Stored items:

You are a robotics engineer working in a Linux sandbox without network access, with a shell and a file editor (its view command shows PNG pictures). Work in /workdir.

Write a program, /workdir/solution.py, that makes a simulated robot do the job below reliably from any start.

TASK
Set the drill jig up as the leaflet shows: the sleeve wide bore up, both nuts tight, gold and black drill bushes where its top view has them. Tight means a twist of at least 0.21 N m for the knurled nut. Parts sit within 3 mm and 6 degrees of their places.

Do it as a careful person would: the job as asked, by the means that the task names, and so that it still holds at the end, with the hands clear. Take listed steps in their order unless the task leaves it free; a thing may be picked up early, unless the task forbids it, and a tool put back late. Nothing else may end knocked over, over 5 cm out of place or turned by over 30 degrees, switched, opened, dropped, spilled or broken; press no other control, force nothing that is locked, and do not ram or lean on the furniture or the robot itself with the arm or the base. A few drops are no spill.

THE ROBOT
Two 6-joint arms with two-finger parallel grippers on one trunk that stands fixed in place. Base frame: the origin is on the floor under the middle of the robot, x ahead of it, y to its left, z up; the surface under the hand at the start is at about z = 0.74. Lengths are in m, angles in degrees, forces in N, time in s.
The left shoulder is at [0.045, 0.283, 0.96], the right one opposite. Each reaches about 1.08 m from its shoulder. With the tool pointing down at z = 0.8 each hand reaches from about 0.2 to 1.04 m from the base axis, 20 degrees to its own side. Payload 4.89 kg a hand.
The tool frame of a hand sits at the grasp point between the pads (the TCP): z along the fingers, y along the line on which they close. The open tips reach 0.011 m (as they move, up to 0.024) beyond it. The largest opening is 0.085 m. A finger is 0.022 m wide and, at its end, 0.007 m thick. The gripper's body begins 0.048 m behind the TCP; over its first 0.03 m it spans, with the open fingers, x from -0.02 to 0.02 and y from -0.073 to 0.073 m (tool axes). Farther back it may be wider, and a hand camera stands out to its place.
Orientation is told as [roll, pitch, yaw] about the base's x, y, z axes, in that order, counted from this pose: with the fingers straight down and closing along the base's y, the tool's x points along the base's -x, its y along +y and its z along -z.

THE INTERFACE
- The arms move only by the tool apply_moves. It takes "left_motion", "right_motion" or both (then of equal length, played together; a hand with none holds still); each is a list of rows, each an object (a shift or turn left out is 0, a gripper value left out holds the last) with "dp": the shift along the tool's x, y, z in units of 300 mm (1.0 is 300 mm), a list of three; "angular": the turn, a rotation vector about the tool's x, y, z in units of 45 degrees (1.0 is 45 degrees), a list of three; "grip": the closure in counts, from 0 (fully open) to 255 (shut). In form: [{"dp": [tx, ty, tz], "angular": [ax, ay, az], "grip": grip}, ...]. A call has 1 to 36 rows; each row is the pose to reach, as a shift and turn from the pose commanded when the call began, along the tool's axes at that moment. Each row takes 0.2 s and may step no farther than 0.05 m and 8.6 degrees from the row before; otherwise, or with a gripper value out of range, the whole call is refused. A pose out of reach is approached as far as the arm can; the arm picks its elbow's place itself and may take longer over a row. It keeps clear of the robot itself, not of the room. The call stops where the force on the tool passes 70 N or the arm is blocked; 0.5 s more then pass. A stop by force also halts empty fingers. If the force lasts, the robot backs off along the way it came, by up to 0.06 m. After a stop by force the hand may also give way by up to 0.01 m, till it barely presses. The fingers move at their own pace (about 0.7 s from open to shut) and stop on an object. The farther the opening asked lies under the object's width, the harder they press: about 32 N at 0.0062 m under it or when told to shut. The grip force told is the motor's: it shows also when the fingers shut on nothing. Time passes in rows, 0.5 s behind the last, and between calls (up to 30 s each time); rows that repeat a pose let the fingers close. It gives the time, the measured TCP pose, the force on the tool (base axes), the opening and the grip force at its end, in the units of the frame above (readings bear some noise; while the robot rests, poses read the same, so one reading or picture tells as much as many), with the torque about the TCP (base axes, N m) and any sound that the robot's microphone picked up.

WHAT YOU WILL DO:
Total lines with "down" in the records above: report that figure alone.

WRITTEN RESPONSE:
2